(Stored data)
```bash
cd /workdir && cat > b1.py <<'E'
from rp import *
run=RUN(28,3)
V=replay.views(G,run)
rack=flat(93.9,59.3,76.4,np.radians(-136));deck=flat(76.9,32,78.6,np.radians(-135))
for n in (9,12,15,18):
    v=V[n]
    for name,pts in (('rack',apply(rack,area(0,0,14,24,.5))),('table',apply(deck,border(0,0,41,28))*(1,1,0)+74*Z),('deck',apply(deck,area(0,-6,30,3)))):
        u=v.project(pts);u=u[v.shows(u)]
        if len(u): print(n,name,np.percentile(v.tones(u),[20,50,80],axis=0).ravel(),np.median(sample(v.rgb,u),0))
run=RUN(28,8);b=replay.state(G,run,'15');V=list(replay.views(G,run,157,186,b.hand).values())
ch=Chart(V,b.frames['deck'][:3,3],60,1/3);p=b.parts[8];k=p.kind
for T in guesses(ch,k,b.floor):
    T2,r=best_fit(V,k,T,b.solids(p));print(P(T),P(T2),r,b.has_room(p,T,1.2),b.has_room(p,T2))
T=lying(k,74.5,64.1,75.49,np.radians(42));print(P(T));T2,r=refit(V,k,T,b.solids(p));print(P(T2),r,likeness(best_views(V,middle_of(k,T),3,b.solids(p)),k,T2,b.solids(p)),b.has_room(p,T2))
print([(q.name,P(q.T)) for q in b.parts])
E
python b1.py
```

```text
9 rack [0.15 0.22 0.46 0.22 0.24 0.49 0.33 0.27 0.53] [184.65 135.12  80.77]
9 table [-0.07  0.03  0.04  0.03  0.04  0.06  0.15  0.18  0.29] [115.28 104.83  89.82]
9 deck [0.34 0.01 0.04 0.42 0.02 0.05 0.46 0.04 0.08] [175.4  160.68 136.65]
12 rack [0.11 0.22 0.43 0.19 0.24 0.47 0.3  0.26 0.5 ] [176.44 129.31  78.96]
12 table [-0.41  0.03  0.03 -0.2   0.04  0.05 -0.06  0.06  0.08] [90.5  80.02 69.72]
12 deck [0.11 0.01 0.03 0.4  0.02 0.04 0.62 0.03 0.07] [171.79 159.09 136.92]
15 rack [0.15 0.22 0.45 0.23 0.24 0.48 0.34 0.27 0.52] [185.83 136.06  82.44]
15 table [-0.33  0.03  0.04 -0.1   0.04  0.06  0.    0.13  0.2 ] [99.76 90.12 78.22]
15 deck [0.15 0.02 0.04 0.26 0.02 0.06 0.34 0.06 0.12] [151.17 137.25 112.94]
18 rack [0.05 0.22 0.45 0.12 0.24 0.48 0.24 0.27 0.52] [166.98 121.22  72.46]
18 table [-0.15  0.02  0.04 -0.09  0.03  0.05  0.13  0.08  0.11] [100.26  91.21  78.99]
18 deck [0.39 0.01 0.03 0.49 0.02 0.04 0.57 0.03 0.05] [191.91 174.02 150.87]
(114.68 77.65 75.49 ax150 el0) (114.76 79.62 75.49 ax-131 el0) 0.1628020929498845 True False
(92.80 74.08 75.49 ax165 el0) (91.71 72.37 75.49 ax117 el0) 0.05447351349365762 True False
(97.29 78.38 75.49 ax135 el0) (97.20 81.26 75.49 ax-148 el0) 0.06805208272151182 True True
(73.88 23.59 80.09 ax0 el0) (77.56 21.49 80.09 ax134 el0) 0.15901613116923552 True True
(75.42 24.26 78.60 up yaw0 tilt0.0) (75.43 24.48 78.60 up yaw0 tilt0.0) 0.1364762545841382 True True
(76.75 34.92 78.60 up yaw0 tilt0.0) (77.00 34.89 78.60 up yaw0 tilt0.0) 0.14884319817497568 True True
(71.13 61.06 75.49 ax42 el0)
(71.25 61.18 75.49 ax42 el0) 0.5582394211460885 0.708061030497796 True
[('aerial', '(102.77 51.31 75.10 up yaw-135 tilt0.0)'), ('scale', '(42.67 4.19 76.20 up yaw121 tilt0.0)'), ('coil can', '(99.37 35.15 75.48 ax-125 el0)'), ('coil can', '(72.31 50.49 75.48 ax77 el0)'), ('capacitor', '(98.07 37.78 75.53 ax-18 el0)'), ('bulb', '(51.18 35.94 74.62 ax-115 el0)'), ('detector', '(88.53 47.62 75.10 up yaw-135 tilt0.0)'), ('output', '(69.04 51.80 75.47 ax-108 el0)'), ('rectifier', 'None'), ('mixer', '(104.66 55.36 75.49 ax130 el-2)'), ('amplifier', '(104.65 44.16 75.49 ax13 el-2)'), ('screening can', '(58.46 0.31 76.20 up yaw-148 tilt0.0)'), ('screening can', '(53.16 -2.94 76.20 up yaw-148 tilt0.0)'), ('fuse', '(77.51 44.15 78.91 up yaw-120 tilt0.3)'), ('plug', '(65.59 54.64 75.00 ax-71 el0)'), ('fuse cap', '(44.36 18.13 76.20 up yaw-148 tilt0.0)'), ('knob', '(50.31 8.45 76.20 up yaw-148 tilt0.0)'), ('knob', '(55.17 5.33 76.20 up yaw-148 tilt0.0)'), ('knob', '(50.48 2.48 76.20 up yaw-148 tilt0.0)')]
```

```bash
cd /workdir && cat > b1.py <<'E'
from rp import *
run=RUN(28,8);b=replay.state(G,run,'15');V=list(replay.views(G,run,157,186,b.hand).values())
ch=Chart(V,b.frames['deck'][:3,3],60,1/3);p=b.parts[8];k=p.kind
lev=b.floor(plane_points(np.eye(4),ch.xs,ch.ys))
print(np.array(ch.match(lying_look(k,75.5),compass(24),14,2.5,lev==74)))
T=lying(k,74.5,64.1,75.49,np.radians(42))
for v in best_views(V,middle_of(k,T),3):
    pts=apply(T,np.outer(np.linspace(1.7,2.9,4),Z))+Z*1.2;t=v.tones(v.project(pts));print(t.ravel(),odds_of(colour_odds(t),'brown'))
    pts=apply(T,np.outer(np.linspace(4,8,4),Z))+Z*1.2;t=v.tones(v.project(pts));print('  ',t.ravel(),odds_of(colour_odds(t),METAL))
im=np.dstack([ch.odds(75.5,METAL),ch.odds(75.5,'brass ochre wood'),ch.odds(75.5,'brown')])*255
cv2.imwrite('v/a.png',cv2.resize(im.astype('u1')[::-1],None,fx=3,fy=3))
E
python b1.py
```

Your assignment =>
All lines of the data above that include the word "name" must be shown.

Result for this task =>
    for name,pts in (('rack',apply(rack,area(0,0,14,24,.5))),('table',apply(deck,border(0,0,41,28))*(1,1,0)+74*Z),('deck',apply(deck,area(0,-6,30,3)))):
        if len(u): print(n,name,np.percentile(v.tones(u),[20,50,80],axis=0).ravel(),np.median(sample(v.rgb,u),0))
print([(q.name,P(q.T)) for q in b.parts])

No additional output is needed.